Chili with Sweet Potatoes has all of the fall flavors, not only sweet potatoes but pumpkin puree. You’ll love that you can put this together in just 30 minutes and it’s still packed with flavor.

I love chilis that cook all day like short rib chili or slow cooker chicken chili, but there are times when you want chili and don’t want to wait. Chili with sweet potatoes can be ready in about an hour. There’s a sweet and spicy combination with the sweet coming from sweet potatoes, pumpkin and apple cider.
You can substitute chicken or turkey for beef for a healthier meal. No beans in this version. of course you can add them if you like beans in chili. Chili with sweet potatoes has tons of flavor without beans and without needing to simmer all day.
This needs to cook just long enough for the sweet potatoes to soften but not too long or they’ll be mush. If you cut them small you can be done in 30 minutes, large chunks will take about 45 minutes.
It’s full of fall flavors from not only the sweet potatoes but the pumpkin and apple cider. It still has enough of a kick from a jalapeno and chili powder to remind you that you’re eating chili but not so much that your eyes are watering.
What you’ll need
This has several ingredients, but you probably have most in your pantry.
- Ground beef, turkey or chicken
- Onion, garlic, jalapeno
- Cinnamon, coriander, chili powder
- Sweet potato
- Pumpkin puree
- Apple cider and chicken broth
- Diced tomatoes
- Cinnamon, coriander, chili powder, brown sugar (optional)
How do you make chili with sweet potatoes
Step 1: In a large pot or Dutch oven, brown the meat with the onion, garlic and jalapeno. Add sweet potatoes and seasoning and cook until the sweet potato is starting to soften, about 5 minutes.
Step 2: Add the liquid ingredients along with the pumpkin puree and bring to a boil then reduce to simmer and let it cook until the sweet potatoes have softened but not so long that they are mushy. The time will depend on how big the sweet potato chunks are, about 30-45 minutes.
This is great for using up leftover pumpkin, it just takes a half a cup. It only takes a cup of apple cider so you’ll have enough to make apple cider muffins.

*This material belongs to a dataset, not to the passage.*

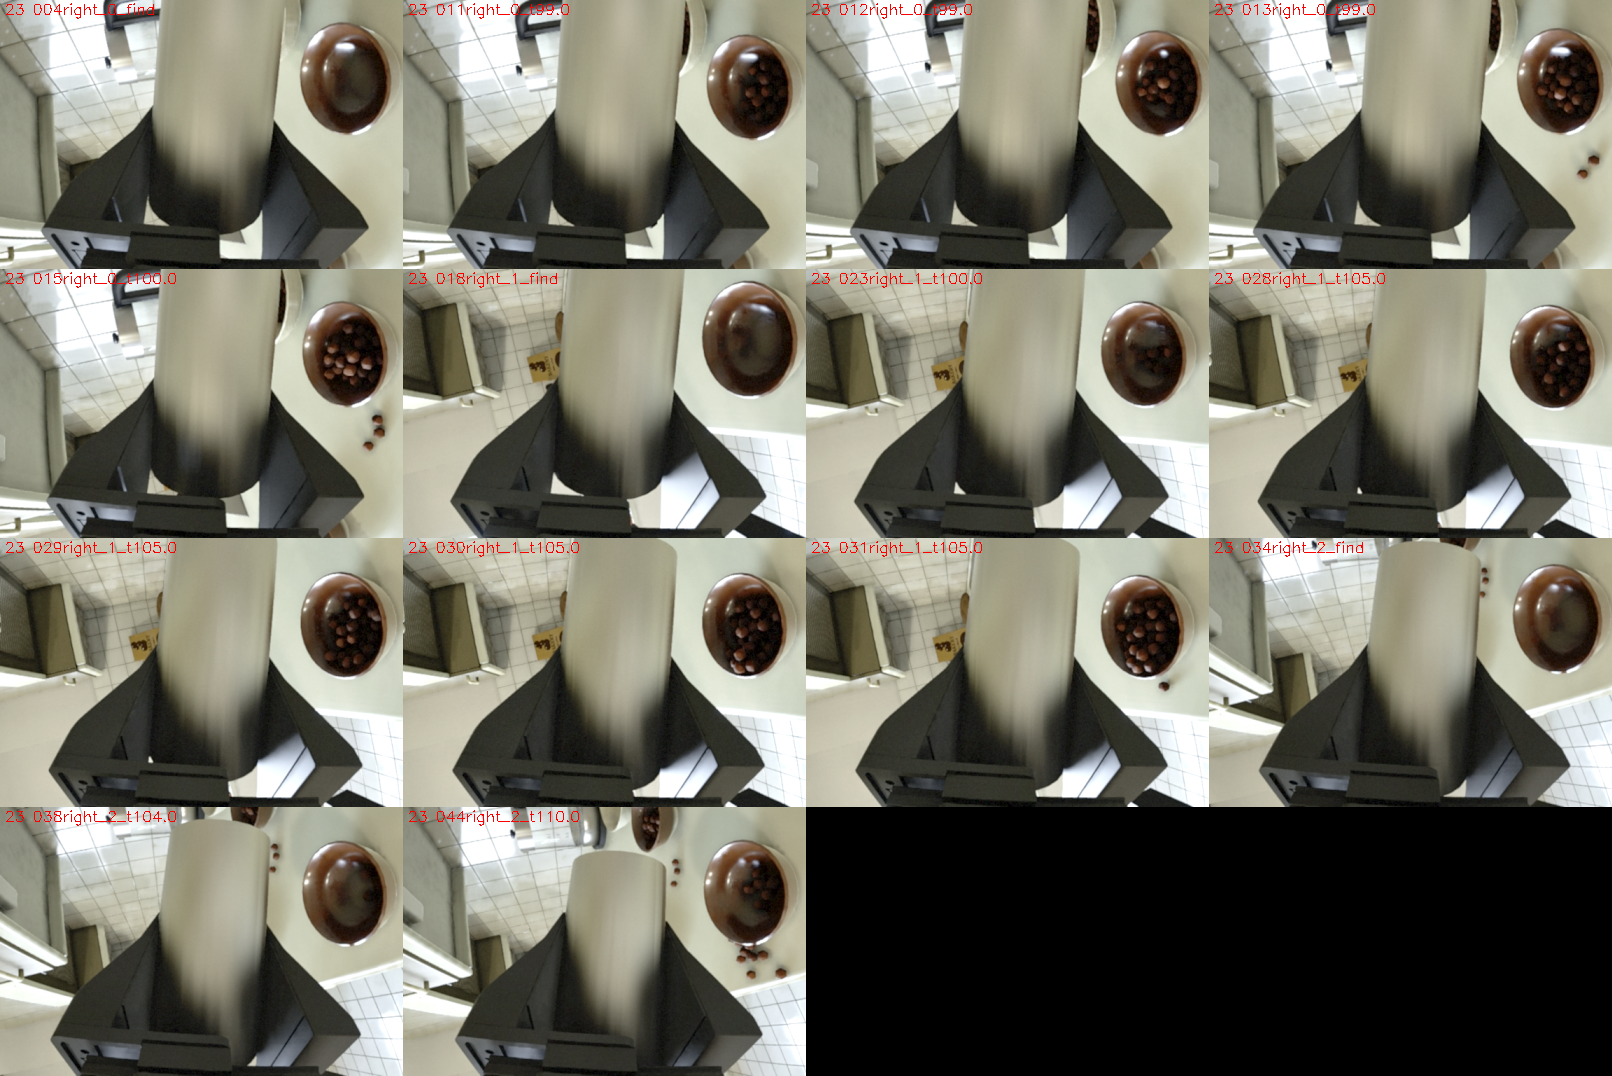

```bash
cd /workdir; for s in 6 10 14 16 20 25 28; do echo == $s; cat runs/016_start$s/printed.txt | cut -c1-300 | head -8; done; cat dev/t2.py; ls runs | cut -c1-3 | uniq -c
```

It’s 72 degrees in the Carolinas in the middle of December, so not exactly chili weather. However, last week it was in the high 20’s for my early morning runs, so I’m sure this won’t last and we’ll be ready for chili again at some point. My freezer always has individual servings of chili, it’s my favorite for lunch. This freezes great and is just as good re-heated.
Even my picky non-chili eating family members liked sweet potato chili and that’s saying a lot. This is even better with skillet cornbread or cornbread biscuits.
Sweet Potato chili freezes great and is even better re-heated.
This is great with beef, chicken or turkey. It has so much flavor from the other ingredients that no one will be able to tell which meat you’ve chosen.
The time will depend on the size of the sweet potato chunks. If small it will take about 30 to 45 minutes. Cut them smaller if you are in a crunch for time.
More chili recipes you’ll love
- Cincinnati chili
- Chili with Kahlua
- Chili made in an instant pot
- Quick and easy chicken chili
- Slow cooker chicken chili
- Slow cooker salsa chili
What to serve with chili
Chili with Sweet Potatoes
Ingredients
- 2 teaspoons olive oil
- 1 medium onion diced, about 1 cup
- 1 lb ground sirloin
- 3 cloves garlic minced
- 1 jalapeno chopped
- 1 medium sweet potato diced, about 1 cup
- 2 teaspoons salt
- 1 ½ teaspoons cinnamon
- ¼ teaspoon coriander
- 4 teaspoons chili powder
- ¼ teaspoon chipotle chili powder
- 1 tablespoon brown sugar optional
- ½ cup chicken broth
- 1 cup apple cider
- ½ cup pumpkin puree
- 14.5 ounces diced tomatoes
Instructions
- Heat oil in a large pot over medium heat. Add onion, ground beef, garlic and jalapeño. Cook until meat is browned and cooked through.
- Chop sweet potatoes into ½ inch cubes. Add to chili with salt, cinnamon, coriander, chili powder and chipotle powder. Cook about 5 minutes until sweet potato softens slightly.
- Add chicken broth, cider, pumpkin and diced tomatoes. Bring to a boil and reduce to a simmer. Cook until sweet potatoes are softened but not mushy, about 30-45 minutes.
Barbara’s Tips + Notes
- You can substitute ground chicken or turkey for the beef.
- You can add a can oof kidney beans when you add the chicken broth if desired
- You can freeze this.
- If you are in a hurry, dice the sweet potatoes into smaller pieces.
Nutrition
If you make this recipe be sure to leave a comment and/or give this recipe a rating! Above all, I love to hear from you guys and always do my best to respond to each and every comment. And of course, if you do make this recipe, don’t forget to also tag me on Instagram! I would love to see your creation.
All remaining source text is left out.